Dia hanya diam. Mungkin berusaha memahami penjelasanku.
“Banjir juga bisa disebabkan curah hujan yang tinggi dan pembangunan yang sedang berjalan. Bisa juga karena drainase (di jalan umum dan komplek) yang belum baik, ditambah perilaku warga yang membuang sampah sembarangan hingga menutup parit,” kataku lagi.
Dalam catatanku, di Batam ini, ada jalan milik nasional, milik provinsi, milik Pemko Batam, dan milik BP Batam. Semuanya ada aturannya. Ada pembagian tugas dan kewenangan. Tidak bisa ditangani oleh yang bukan kewenangannya. Bisa jadi temuan BPK. Bisa kena pasal tentang membelanjakan uang negara/daerah yang tidak sesuai peruntukannya. Bisa kena pidana.
“Satu lagi sih, menurut Ayah, sejak izin alokasi lahan sampai mendirikan bangunan, serta syarat-syarat lain hingga analisa dampak lingkungan untuk perumahan, mall, hotel, apartemen, dan ruko yang sudah dikeluarkan itu, siapa yang mengawasi di lapangan? Bisakah dipastikan bahwa mereka membangun sesuai dengan aturan dan peruntukan? Misalnya, ukuran parit, saluran air, limbahnya, fasosnya, fasumnya, dan sebagainya. Itu juga potensi nambah masalah banjir lho,” jelasku.
Ah, makin berat diskusiku dengan anak SMA ini.
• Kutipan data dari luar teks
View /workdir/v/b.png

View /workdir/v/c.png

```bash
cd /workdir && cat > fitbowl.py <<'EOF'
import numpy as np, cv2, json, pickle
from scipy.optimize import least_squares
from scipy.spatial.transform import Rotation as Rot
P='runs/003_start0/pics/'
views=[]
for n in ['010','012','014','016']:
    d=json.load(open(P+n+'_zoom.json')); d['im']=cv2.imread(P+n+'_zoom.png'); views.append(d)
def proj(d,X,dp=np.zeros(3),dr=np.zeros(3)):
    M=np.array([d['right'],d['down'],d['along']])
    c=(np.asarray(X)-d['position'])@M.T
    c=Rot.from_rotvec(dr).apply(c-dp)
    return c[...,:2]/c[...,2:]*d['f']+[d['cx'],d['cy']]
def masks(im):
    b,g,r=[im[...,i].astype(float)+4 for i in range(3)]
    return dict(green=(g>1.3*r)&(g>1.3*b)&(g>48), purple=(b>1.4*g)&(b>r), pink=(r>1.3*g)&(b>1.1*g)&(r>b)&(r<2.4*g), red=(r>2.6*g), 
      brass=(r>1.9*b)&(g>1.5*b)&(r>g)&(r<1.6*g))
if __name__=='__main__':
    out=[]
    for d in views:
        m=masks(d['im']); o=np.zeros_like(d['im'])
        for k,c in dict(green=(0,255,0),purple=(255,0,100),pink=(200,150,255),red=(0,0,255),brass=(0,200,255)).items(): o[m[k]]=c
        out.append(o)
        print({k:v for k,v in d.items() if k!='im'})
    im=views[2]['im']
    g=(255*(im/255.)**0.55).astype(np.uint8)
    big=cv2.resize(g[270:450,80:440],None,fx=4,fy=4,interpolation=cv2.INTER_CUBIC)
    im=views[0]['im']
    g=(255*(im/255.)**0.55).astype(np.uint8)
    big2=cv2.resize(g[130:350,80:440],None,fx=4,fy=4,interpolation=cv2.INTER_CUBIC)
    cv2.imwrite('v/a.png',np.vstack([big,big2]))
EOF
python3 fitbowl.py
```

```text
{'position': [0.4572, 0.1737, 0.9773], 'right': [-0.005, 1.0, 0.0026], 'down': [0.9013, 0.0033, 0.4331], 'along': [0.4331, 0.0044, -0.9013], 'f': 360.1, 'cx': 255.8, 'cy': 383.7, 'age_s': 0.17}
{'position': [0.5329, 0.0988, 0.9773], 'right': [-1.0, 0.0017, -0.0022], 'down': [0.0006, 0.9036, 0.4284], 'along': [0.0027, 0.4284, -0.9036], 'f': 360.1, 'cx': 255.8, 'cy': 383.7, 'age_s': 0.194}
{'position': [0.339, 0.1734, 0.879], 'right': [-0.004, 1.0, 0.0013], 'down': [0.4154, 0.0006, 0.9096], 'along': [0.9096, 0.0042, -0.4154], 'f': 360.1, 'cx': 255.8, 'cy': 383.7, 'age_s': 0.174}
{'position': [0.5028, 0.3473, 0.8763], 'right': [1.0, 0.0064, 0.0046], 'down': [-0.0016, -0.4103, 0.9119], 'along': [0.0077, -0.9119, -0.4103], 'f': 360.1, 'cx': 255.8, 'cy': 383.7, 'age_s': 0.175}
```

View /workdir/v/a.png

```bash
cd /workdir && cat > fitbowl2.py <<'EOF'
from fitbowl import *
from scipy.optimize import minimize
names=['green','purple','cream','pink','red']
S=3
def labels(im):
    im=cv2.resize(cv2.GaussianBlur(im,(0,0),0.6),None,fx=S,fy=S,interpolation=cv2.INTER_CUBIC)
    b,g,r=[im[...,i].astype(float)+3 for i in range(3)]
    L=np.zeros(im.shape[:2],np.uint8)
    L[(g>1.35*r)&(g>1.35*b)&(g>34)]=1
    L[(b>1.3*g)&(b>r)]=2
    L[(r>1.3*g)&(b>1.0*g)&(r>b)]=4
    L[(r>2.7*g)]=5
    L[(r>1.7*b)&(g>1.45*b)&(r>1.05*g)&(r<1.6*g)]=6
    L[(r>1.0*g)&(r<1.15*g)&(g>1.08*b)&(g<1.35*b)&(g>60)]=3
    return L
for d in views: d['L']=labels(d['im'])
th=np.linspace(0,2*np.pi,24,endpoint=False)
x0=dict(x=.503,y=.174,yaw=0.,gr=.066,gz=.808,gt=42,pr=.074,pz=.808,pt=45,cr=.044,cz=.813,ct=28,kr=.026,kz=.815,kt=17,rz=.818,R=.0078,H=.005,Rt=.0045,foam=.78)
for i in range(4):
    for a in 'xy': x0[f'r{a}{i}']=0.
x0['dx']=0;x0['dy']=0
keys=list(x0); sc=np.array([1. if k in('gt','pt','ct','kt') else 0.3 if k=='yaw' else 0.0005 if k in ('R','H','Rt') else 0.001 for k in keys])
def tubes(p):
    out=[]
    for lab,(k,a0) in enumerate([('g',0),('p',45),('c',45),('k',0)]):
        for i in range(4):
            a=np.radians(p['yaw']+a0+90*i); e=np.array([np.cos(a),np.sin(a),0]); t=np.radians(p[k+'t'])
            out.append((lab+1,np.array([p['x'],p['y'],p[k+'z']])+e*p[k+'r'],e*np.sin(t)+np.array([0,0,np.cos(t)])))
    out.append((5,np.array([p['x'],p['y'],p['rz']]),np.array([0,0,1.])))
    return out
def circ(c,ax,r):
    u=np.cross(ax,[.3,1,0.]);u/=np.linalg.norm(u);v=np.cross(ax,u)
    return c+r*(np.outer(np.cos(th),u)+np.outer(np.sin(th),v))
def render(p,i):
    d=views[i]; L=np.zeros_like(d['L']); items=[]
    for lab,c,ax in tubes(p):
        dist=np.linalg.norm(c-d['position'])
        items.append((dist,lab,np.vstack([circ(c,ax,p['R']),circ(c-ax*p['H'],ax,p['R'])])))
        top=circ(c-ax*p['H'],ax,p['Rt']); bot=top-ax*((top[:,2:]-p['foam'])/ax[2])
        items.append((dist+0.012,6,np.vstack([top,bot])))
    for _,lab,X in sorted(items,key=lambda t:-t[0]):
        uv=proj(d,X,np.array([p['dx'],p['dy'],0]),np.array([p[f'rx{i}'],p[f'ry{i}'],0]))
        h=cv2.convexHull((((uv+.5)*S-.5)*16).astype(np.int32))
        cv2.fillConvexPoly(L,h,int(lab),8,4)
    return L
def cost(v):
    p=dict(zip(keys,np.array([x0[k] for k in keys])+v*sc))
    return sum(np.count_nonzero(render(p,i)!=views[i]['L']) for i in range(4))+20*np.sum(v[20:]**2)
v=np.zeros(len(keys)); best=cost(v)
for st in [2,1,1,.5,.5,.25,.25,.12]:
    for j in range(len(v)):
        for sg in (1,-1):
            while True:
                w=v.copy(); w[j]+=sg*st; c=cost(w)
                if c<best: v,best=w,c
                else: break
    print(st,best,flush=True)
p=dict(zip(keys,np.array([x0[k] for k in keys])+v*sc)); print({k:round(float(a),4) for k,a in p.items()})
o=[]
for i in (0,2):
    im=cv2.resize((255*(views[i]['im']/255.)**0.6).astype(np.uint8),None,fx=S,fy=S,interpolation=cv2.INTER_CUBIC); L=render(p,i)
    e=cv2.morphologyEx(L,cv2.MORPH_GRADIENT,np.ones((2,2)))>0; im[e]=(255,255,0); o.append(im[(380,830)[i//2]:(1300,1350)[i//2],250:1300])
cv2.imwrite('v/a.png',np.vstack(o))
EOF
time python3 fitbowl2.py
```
“Iya sih. Hehe,” jawab dia sekenanya.
“Sekarang, coba lihat sendiri. Kamu ‘kan lahir di pulau sebelah, tapi sejak bayi sudah di Batam. Lalu sekolah TK, SD, SMP, dan sekarang SMA di sini. Coba ingat-ingat bagaimana Batam dulu dan bagaimana hari ini. Beda tak?”
“Beda banget!” serunya. Kali ini agak kaget sambil banting stir. Rupanya jalan masuk ke komplek perumahan kami makin dalam lubangnya. ***
*) Penulis, pemerhati sosial-ekonomi.